Wow, that's ethnocentrism, isn't it ? You remember: "their" aesthetique and "ours"? For home textiles I have no problem with that attitude, though. In case this attitude claims "art" level I just laugh - and start to understand museum people who dislike some collectors for this attitude.
My favourite with the pieces that are exhibited in the Net of Josephine's collection is pl. 17 which is complete. I think it is a "best-of-its-type" piece and I feel confident to say that most likely it is older than a comparable fragment in a dealers collection which I already mentioned here. Do not get fooled just because its condition ! This means not much with early kilims. Concentrate
on the artistical discipline necessary to realize such a big coherent image. The second "medallions" at the top shows the moment when too much discipline was a bit boring, for a moment, so they (most likely two women realized this kilim) inserted an equivalent "sub-unit". Such a piece one can view very long without ever feeling bored - an unpleasant feeling that I would get from very busy late pieces or from "dead" objects of study.
So fragments are unavoidably, but quite risky. You need either better advice or you are addicted to the dangerous exciting taste of bargain hunting with fragments on your own. Just compare the two mentioned pieces - one fragment, one in "too good to be early" condition.
This plate 16 from Rageth, looks more like a Qashqai kilim. Can we be sure that it's from Anatolia?
I find this salon and the whole discussion very interesting, especially as I have seen a few kilims too. Fragment versus complete is usually easily decided, as fragments look older and as the tendency, at least with knowledgable people goes towards age, the frag is often the winner.
Really old pieces are generally very expensive when they are in good condition (just look at classical pieces). So most people who want to own something like that can only afford a fragment. Also it's smaller and we all have space problems.
And what if there is no complete piece known of a certain type? In that case we wouldn't have a choice.
Looking at the important museum collection in the US, McCoy-Jones, I find proof for my opinion.
Hi Vincent, keep looking :-)))
All the best and good hunting for everybody
Hi everybody, hi Bertram,
first: pl. 16 is an A-piece, the place where it was found together with some other pieces is known, also what happened thenafter.
An Iranian origin can be excluded as far as I see. But this does not mean that the group who wove the kilim is known with satisfying certaincy. The other pieces have a total different design but the "faces" of the weaves are close enough to each other.
Fragment vs. complete pieces: I agree with your arguments, Bertram, but in the case that I proposed to be discussed my interpretation is different. Piece no. 7 from WAMRI for me was, until now, not the oldest but "best" piece of this type taking into account its impact ( judging it from the picture in the book, not from digis). A C-piece with no further information available .... and not yet radiocarbon dated, which would have been a nice additional information and for the owner a proof of how certain he is. After Josephines piece is published it is second ranked, though. That piece has all the hall marks of a quite early kilim in surprising good condition, especially
as we can be sure that it was meant like it looks now. With a fragment one never can be sure whether the pleasant impression one gets from its "open graphic" is due only to the fact that a weak border with too many ugly small details is missing ...

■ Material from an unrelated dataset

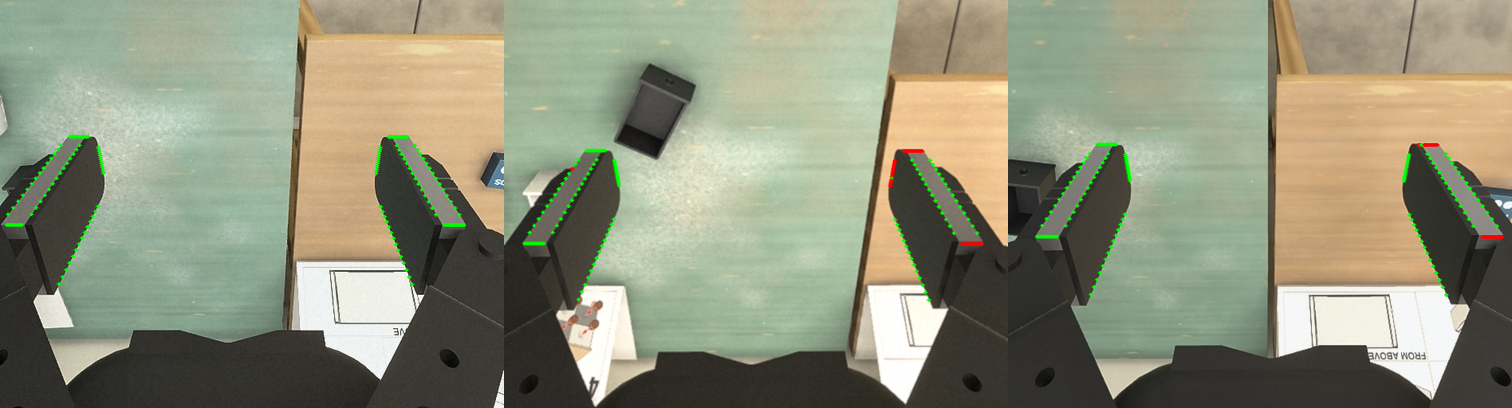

And, not to forget that, the example shows how careful they must be selected when we start thinking about prices. After being second in a not that small design group the art market value of such a fragment is a bit difficult as I would guess.
The better one is the enemy of the good ...
One word more about A-pieces. At the weekend, at this auction event, I saw 3 village rug pieces and 2 kilims. In each case it would have been easy to secure the information about their origin ... but on the expense that then any potential buyer would have asked for a picture of the pieces original condition. So ....
nice that you use my proverb ( the better...), thanks, as it means that sometimes I seem to say something that makes sense for others:-)
I understand your system, but I think there is never really outspoken why you created it. So to get this clear as I understand it , there is a lot of faking and altering going on. And unfortunately there are a lot of dealers who either don't understand what they are looking at or they don't give a ... for the money is too tempting. Let's hope that collectors have the guts to speak up against this serious danger and point out dealers and auction houses who only think about their profits.
So far there is only murmurs behind the hand.
Only second best... I would settle for a lesser Van Gogh if it comes for under ten thousand dollars
Hi Bertram, Hi Michael,
I'll do my best.
But this dovetail structure is something one sees in, very fine woven Qashqaï kilims. Seen this in real life, and Yanni Petsopoulos mentions plate 382. And 387, 388, 394, 407, 409 show dovetail as well.
He talks about single-interlock, but we now, because we've Marla, it's a dovetail structure.
Never seen a Qahqaï with single-interlock anyway.
So maybe this Rageth kilim was transported by Qashqaï (Turkish in origine) back to Anatolia?
If the wefts are microscopic fragile, think Qashqaï could well be an option were ever the rug popped up. So why looking for a "missing" dovetail link if Qashqaï invented this and the kilim shows Qashqaï design as well?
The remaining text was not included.